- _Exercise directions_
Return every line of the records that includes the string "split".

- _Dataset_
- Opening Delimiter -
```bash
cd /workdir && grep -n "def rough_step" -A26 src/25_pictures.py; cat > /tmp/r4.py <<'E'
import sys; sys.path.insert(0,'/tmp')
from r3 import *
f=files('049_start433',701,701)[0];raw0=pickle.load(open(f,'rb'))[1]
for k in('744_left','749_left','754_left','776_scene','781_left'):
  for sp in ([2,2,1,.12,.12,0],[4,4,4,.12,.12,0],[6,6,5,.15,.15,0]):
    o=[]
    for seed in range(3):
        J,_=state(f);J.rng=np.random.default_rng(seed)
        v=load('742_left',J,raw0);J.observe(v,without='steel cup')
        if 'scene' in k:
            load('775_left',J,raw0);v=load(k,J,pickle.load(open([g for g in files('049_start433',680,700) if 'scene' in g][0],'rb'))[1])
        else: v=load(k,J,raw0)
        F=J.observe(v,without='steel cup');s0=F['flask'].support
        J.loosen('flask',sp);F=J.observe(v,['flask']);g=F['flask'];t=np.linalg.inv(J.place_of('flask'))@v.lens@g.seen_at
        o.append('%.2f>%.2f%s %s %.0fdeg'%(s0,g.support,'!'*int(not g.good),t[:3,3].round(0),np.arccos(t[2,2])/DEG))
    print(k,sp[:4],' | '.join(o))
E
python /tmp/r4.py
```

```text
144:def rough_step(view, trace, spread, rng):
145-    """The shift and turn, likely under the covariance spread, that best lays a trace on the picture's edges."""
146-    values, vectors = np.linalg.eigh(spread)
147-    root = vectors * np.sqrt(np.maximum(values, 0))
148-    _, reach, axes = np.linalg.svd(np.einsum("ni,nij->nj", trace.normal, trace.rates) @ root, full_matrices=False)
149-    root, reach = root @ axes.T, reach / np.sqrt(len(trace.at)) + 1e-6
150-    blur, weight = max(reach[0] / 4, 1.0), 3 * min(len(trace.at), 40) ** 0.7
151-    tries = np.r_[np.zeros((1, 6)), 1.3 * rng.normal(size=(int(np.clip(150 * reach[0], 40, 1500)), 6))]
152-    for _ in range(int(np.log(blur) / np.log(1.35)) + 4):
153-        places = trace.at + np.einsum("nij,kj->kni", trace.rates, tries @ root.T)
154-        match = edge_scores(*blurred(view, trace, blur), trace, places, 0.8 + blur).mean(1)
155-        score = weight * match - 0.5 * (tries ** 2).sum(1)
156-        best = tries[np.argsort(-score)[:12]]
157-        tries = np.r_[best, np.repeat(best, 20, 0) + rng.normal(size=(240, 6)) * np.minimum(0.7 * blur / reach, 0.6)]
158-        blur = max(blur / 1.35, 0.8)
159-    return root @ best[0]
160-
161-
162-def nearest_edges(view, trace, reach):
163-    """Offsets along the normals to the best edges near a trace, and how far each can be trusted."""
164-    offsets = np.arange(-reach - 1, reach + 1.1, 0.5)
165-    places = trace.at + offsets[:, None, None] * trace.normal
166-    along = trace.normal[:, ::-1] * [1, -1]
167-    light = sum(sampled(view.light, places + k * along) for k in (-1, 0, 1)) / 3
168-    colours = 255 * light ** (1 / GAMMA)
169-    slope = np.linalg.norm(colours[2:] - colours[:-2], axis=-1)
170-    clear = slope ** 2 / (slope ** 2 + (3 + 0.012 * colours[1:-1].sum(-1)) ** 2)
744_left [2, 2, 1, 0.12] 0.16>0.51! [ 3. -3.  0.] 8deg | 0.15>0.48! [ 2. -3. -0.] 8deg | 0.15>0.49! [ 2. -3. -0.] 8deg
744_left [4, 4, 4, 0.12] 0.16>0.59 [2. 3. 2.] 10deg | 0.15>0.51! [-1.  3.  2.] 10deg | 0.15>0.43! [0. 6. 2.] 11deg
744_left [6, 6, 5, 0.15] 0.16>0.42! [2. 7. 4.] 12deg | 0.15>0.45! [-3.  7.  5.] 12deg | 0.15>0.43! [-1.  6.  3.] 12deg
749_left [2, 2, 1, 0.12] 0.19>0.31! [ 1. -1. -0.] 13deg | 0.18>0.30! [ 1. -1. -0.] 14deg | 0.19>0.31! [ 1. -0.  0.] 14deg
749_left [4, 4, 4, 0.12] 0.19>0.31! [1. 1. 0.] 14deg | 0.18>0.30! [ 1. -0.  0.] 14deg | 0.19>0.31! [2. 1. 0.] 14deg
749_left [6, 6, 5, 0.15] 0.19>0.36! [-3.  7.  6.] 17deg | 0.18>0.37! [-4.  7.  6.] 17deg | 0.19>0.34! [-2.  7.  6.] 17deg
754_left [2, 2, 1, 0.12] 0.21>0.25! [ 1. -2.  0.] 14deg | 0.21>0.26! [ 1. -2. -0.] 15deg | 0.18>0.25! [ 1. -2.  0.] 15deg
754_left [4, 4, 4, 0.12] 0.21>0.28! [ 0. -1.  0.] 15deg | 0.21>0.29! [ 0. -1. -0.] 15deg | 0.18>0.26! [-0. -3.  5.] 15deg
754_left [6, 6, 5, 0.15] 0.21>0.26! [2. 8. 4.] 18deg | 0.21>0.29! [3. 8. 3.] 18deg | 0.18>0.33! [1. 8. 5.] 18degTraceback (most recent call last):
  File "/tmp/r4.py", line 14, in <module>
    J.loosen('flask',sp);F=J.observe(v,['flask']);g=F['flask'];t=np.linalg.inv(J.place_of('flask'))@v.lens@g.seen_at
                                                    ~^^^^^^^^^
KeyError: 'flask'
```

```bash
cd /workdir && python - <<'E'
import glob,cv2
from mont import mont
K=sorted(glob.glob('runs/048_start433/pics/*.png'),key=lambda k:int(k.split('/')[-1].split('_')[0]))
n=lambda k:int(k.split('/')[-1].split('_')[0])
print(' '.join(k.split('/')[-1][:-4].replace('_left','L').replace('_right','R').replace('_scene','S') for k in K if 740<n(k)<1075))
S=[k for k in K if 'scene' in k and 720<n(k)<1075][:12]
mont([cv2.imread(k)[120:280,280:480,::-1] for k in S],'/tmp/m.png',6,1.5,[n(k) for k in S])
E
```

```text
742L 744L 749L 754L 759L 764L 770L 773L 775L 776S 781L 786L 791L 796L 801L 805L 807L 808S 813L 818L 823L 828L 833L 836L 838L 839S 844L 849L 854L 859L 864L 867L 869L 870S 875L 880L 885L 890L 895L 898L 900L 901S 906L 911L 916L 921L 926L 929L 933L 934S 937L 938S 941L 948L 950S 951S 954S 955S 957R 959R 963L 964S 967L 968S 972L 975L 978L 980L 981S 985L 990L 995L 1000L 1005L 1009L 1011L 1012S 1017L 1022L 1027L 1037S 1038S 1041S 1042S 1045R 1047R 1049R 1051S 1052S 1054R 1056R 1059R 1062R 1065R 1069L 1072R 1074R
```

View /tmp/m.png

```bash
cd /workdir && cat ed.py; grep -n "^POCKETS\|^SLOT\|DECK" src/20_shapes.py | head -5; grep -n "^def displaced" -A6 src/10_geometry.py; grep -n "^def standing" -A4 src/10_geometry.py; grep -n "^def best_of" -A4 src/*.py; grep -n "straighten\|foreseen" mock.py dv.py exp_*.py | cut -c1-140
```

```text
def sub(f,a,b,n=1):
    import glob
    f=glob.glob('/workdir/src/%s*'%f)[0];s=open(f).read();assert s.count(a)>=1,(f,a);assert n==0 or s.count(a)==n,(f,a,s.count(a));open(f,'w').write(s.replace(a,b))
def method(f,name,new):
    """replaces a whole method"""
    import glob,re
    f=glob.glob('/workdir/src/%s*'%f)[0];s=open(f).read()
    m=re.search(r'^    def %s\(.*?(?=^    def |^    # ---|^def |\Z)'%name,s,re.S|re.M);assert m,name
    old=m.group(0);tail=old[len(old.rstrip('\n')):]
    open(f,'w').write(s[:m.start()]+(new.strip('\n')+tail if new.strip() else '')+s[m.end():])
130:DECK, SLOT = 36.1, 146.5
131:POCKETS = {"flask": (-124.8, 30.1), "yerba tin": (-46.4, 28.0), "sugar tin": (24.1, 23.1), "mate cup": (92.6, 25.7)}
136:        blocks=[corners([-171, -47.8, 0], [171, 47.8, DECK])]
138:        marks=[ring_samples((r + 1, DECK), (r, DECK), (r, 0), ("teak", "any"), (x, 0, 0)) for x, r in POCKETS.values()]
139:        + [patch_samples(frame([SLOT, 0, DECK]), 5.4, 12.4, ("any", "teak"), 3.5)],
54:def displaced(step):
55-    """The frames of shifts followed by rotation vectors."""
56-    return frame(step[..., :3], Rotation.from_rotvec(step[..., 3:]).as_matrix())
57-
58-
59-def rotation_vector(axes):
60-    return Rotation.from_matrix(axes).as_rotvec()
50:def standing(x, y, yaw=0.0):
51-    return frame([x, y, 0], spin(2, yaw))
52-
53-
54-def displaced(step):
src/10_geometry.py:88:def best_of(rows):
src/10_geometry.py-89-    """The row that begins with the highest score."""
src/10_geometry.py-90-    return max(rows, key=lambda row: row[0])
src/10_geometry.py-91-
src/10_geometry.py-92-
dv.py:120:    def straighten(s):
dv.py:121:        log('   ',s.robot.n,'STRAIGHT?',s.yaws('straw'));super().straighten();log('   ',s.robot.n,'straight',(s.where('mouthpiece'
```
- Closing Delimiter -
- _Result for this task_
K=sorted(glob.glob('runs/048_start433/pics/*.png'),key=lambda k:int(k.split('/')[-1].split('_')[0]))
n=lambda k:int(k.split('/')[-1].split('_')[0])
print(' '.join(k.split('/')[-1][:-4].replace('_left','L').replace('_right','R').replace('_scene','S') for k in K if 740<n(k)<1075))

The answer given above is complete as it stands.